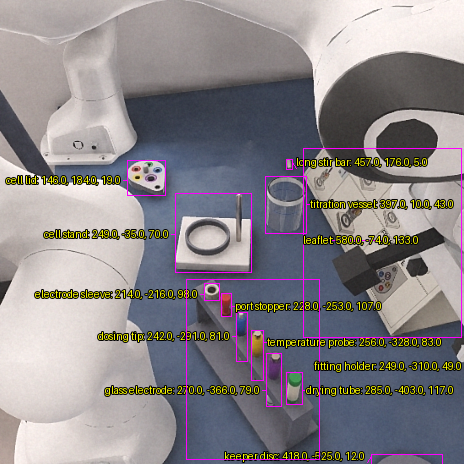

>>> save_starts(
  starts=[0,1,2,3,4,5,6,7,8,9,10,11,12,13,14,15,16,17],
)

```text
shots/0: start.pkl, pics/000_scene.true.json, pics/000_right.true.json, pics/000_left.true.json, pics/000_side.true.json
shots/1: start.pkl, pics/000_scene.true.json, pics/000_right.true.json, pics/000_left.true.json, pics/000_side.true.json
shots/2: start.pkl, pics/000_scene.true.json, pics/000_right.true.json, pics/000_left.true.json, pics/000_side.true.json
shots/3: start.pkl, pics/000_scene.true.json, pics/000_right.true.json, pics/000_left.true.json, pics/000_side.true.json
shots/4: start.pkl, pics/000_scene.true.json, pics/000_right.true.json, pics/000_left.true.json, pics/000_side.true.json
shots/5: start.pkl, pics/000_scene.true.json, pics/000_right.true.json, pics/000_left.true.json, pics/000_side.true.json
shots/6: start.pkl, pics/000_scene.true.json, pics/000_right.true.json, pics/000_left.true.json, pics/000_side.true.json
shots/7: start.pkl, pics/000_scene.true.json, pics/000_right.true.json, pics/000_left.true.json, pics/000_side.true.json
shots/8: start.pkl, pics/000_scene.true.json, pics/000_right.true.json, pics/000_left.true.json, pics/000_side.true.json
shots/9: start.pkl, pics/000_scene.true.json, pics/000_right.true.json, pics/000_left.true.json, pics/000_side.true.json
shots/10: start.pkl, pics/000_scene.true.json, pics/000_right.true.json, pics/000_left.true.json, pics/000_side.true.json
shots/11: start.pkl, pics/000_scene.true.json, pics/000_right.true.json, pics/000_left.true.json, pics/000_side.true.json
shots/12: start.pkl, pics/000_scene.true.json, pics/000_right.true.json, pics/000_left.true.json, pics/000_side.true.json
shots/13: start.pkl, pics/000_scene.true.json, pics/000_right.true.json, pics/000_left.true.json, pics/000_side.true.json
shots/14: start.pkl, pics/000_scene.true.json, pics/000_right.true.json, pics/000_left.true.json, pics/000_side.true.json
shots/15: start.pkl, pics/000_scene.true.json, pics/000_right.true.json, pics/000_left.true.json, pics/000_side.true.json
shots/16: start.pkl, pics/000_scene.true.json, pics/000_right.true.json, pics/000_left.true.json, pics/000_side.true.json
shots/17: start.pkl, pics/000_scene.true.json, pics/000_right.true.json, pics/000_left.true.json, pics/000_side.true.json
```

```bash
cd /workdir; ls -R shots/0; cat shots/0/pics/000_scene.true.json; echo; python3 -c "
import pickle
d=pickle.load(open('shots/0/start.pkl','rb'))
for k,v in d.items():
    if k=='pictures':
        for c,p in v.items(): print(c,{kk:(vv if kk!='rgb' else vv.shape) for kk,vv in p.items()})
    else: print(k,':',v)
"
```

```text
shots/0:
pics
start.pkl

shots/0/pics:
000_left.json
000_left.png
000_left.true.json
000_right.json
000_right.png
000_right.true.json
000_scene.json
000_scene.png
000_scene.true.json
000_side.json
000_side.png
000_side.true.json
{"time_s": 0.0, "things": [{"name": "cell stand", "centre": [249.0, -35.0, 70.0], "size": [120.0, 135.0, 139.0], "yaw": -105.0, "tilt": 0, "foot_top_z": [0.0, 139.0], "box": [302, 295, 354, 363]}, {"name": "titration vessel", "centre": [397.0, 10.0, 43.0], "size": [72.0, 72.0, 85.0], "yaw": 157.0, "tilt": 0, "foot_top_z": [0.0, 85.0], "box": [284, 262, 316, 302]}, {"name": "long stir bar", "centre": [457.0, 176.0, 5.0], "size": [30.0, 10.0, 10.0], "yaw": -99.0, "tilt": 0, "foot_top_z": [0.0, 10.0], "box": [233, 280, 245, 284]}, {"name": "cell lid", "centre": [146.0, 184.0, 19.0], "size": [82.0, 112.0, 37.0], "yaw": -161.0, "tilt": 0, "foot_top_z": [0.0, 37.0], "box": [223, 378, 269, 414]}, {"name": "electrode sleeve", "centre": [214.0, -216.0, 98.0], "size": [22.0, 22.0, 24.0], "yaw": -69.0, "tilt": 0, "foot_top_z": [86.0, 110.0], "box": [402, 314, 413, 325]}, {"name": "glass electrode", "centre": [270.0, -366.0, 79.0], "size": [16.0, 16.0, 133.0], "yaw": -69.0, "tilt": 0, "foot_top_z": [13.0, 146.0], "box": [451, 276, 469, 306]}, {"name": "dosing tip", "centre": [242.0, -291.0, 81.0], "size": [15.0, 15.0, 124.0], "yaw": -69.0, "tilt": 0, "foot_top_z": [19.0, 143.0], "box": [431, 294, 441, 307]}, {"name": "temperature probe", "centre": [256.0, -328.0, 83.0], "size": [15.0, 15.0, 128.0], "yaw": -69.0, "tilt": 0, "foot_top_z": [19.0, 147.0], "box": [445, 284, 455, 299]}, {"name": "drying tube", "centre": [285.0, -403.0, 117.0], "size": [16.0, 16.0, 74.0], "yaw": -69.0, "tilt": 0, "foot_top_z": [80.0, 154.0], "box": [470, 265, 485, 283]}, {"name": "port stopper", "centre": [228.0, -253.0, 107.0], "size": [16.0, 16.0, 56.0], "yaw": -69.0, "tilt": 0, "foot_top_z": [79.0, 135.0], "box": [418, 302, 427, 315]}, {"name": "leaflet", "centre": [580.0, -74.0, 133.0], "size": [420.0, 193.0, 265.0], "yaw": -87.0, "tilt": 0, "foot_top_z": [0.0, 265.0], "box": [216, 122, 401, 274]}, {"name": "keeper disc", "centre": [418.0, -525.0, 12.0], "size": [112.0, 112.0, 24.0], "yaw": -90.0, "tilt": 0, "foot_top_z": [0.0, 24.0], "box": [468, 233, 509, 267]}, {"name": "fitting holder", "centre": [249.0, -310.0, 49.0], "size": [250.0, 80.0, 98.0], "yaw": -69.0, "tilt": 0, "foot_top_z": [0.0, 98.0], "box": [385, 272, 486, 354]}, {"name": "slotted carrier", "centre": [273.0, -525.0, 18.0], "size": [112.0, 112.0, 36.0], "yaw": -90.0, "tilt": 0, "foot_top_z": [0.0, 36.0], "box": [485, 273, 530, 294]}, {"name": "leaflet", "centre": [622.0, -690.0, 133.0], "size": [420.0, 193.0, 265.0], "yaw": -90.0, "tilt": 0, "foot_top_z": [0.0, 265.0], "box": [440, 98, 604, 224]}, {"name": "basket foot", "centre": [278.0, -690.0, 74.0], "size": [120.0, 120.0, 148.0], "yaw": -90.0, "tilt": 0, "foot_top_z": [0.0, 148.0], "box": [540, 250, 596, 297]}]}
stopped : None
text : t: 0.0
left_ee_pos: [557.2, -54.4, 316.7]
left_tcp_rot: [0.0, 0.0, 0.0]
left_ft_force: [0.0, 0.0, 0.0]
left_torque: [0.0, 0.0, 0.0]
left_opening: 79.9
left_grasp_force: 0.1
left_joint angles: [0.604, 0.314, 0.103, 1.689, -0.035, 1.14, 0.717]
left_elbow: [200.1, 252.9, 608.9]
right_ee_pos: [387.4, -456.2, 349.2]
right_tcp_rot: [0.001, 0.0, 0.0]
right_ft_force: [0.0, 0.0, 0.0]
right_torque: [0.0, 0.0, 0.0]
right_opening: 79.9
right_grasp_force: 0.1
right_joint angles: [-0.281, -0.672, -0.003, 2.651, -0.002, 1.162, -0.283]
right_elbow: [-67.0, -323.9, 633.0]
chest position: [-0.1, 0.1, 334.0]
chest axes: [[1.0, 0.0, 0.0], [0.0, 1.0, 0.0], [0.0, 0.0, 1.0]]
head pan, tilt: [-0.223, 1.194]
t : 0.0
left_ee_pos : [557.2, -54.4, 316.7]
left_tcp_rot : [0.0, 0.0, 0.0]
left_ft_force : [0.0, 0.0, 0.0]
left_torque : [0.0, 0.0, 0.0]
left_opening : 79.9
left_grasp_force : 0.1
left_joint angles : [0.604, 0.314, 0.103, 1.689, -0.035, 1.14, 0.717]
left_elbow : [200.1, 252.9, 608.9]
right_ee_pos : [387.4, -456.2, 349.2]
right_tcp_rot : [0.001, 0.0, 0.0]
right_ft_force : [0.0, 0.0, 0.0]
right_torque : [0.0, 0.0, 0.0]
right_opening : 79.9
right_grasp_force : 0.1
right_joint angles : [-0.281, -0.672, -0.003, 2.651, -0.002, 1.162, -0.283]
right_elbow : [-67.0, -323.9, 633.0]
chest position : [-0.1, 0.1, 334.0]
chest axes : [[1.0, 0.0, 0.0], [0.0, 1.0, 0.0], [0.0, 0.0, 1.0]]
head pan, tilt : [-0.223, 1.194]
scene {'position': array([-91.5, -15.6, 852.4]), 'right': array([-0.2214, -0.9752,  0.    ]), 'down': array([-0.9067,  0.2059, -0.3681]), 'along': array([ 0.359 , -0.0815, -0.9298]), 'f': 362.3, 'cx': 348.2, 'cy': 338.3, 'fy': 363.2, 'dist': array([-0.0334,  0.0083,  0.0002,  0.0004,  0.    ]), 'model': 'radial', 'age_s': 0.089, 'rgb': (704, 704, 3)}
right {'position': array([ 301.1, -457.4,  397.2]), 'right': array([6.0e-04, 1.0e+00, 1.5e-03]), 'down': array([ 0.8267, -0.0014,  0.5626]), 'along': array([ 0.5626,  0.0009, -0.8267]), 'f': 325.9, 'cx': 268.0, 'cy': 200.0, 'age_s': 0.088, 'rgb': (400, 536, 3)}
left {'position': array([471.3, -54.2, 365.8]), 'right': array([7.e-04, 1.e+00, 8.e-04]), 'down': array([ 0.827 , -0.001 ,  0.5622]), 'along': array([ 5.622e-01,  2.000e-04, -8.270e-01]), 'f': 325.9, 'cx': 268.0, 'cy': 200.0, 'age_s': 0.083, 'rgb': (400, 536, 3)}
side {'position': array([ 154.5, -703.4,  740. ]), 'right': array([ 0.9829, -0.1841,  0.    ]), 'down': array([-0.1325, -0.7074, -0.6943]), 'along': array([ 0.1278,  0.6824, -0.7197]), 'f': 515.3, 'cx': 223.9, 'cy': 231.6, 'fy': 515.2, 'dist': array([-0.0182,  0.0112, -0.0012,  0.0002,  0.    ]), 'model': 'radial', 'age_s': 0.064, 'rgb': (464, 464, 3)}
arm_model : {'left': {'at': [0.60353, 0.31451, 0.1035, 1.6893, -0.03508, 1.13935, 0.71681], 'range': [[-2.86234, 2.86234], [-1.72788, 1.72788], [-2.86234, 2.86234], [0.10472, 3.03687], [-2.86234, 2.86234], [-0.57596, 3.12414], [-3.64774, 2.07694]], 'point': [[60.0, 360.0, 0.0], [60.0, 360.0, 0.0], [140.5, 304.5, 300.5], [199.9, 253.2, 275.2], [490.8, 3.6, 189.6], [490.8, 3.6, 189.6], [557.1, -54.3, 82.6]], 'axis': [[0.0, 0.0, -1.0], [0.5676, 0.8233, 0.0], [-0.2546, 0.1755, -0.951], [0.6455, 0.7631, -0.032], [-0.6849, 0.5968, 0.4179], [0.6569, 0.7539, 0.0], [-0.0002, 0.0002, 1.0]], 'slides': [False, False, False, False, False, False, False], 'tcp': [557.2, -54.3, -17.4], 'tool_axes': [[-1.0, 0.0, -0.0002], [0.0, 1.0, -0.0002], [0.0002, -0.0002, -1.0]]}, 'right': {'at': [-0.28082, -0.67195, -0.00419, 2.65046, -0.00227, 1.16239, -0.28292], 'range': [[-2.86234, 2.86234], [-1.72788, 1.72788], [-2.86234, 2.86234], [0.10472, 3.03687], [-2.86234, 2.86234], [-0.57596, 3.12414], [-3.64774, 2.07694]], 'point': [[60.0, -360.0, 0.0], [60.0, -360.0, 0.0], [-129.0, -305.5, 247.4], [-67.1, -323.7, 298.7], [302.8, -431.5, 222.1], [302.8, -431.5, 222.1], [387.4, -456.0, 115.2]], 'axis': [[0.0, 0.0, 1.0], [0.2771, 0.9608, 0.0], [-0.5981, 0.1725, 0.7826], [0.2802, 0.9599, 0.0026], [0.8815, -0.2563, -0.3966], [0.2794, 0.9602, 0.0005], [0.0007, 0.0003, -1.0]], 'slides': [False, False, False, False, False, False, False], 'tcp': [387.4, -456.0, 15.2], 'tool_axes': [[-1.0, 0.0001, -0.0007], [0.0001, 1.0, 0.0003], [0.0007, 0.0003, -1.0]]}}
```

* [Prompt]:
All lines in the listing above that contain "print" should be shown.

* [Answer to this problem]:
        for c,p in v.items(): print(c,{kk:(vv if kk!='rgb' else vv.shape) for kk,vv in p.items()})
    else: print(k,':',v)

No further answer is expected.